The venues themselves take us from The Town Centre, which is the main stage surrounded by walls of graffiti, past the Invisible Circus stage area and on through Downtown Boomtown. At the end of the winding, derelict street we find Devil’s Kicks, a rockabilly stage. At the back of the festival just in front of the campervan field is The Lion’s Den, a Roots, Dub and Reggae tent. All venues are just the right distance away from each other so you will always bump into your friends if you get lost.

Atmosphere – 10/10

The atmosphere has the perfect combination of debauchery and decadence. It rains on the first day as people are arriving but it doesn’t stop this life-loving rabble from donning their chemical overcoats forbidding the downpour to ruin the jubilations. The rain stops and everyone changes into their Boomtown costumes to take on the character of the festival. No egos, no agro, just good times with good friends.

Music – 7/10

The undeniable theme sound of the festival is reggae. If you don’t like reggae then there are many dub, dubstep and drum n bass DJs along with rockabilly, psychobilly, gypsy music and even country and western around too. Lots of brass on all the stages and every band and DJ has enough upbeat dance material to keep the crowd on their toes all weekend. This is essentially a reggae dance festival with the diversity to please all tastes, unless you prefer the mainstream.


Dub Pistols – 10/10
This band is a perfect festival outfit. With their blend of dub, dancehall, big beat and ska sounds and the jump up and down presence of the suited and booted band on stage, they send the crowd into a frenzied dance off throughout the performance.

Tragic Roundabout – 8/10

With about eight members on stage, playing ragged-up gypsy dance versions of songs like ‘What Shall We Do with The Drunken Sailor?’, this band turns The Devils Kicks Dancehall into a pirate shipped up shindig for a Sunday evening parade of lunacy, outrageous outfits and devilish dance steps.

Babyhead – 8/10
Opening their set in The Town Centre shouting: “You have now entered Baby Boomtown,” this is another band that fits perfectly in a festival such as this.

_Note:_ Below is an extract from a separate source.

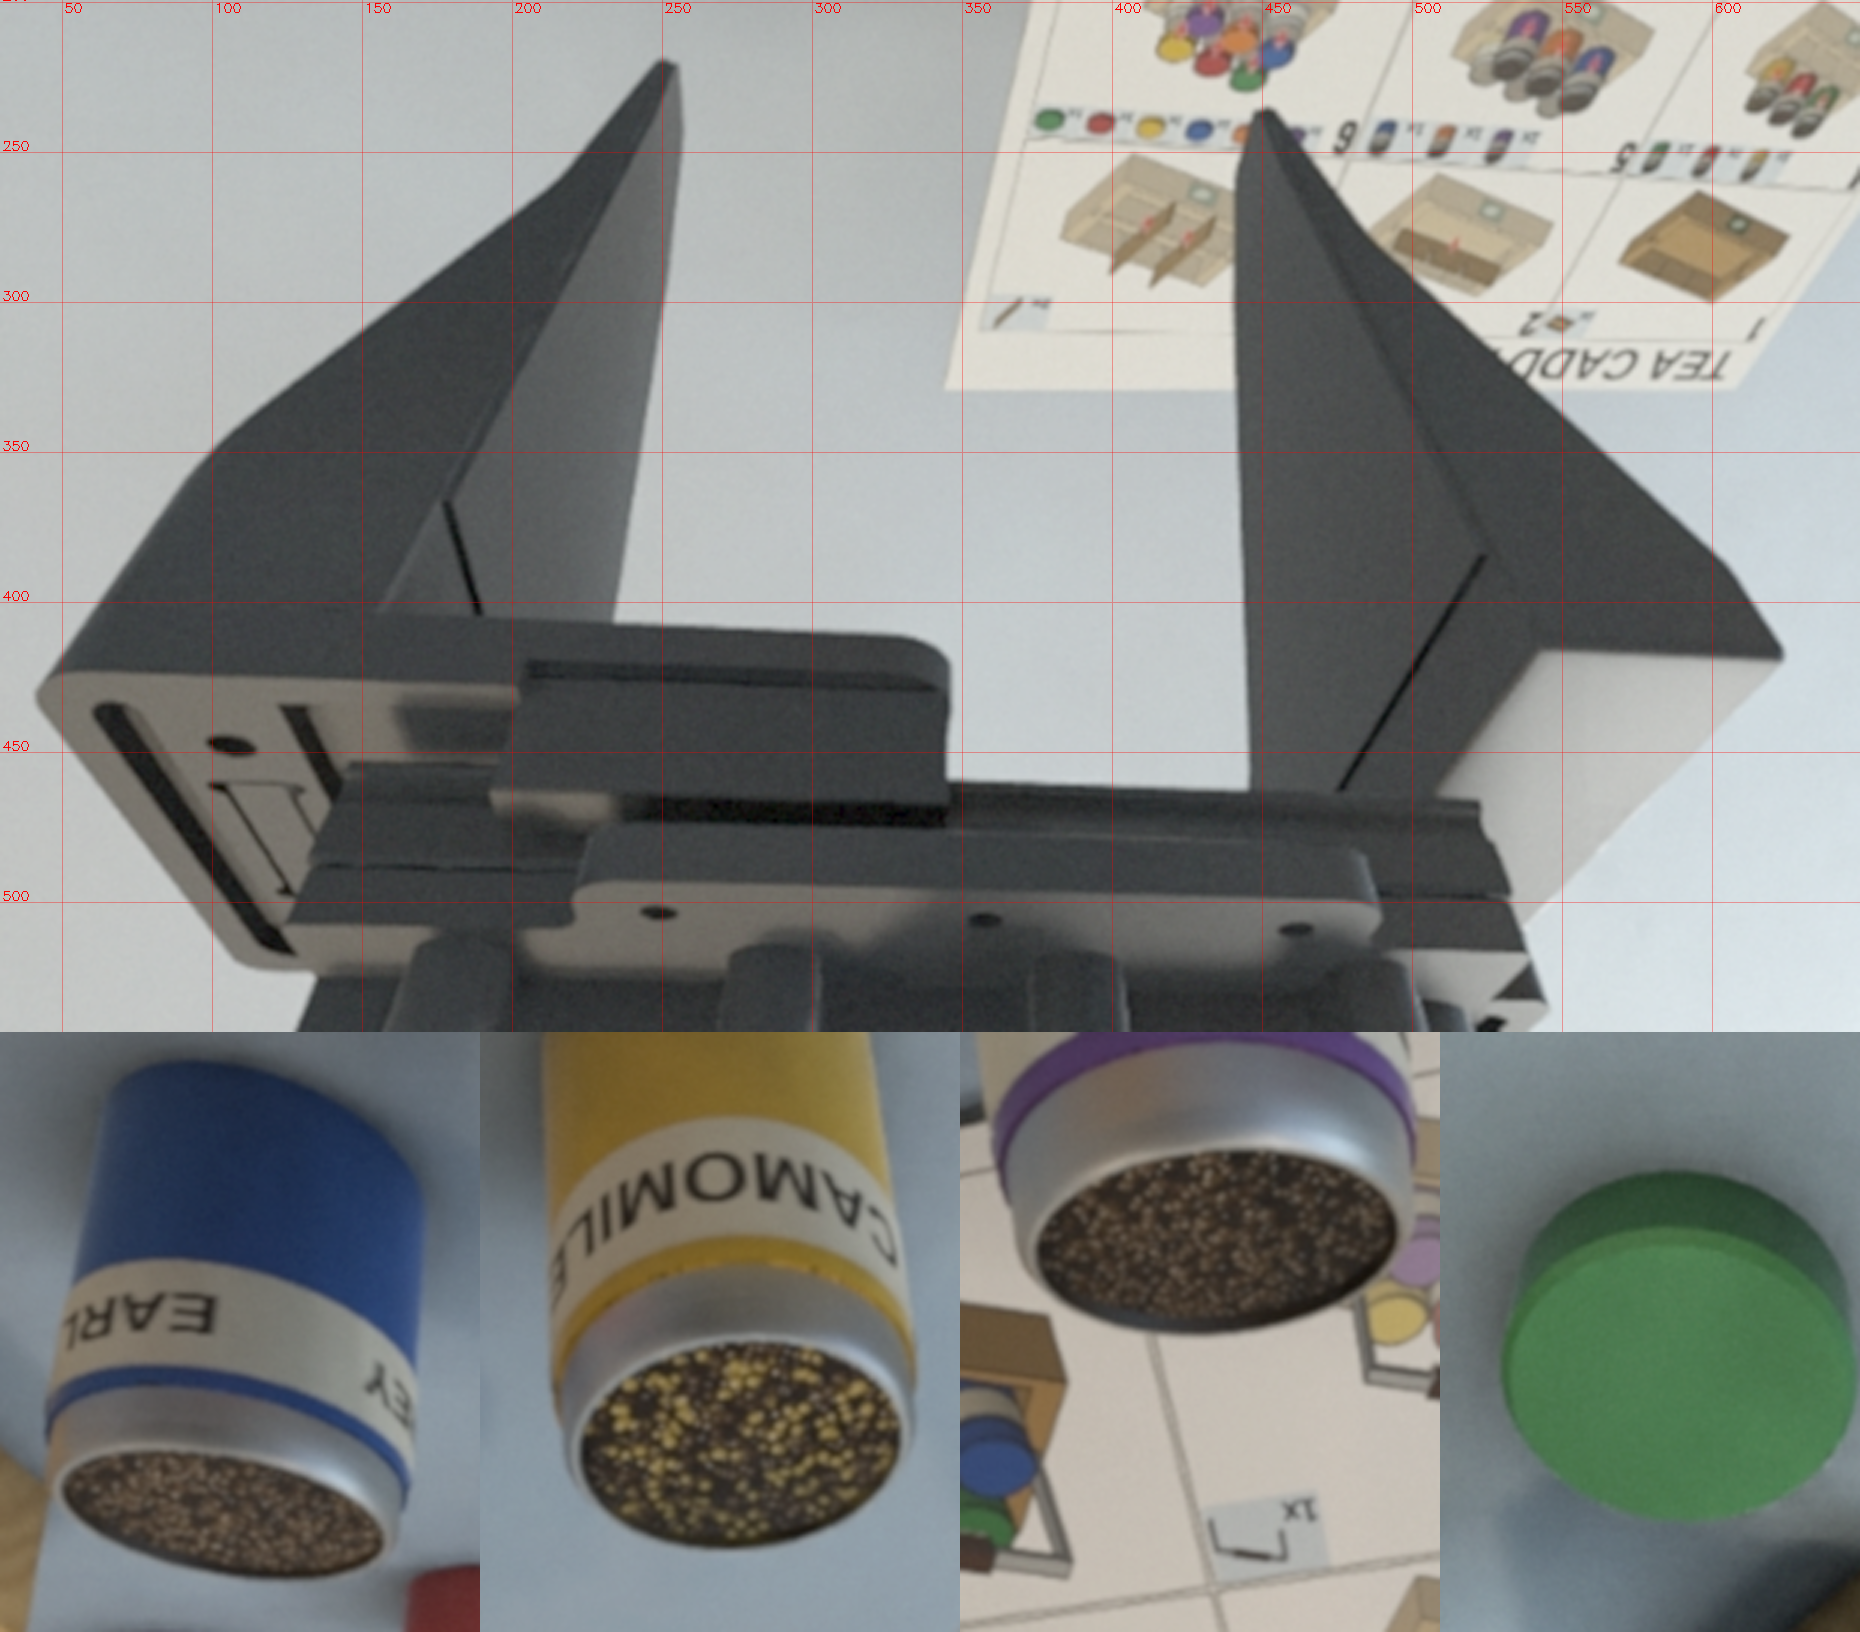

They tell us they are “born out of love for Jamaican soundclash, forged through a do-it-your-self punk rock ethic and delivered with a raw hip hop swagger.” The unstoppable Babyhead sound is drawn from all quarters of the musical universe.

Rasta4eyes – 8/10

These young northerners play a blinding set in The Invisible Circus. With a mix of ska and reggae they keep the crowd jumping through every song. Lots of live brass and offbeats keeps this raw sound both laid back and jumped up. The musicianship on stage is effortless and virile; Rasta 4 Eyes seem too young to be as good as this.

Trojan Soundsystem – 8/10

Playing through a chilled sunny Sunday afternoon at The Lion’s Den this set finds its ideal time. If you have never seen this soundsystem before, they are a DJ with MCs and vocalists ripping up the dance floor and chilling out the outskirts with a Trojan Records back catalogue mixed nicely into dub, hip hop and reggae from around the world.

Random Events

The whole of Downtown Boomtown is the most random event of the weekend with the derelict shops, stores and even a leisure centre that have been taken over by a faction of rebels and turned into clubs and venues such as the ASBO Disco. There is a back end of a car stuck out of a body shop. There are trees made from exhausts with smoke and fire bellowing out of the twisted tubes. There are dance offs in a boxing ring and a barbershop like a scene from Sweeney Todd with banging dubstep as the theme tune. The list goes on you’ll just have to experience it for yourself next year.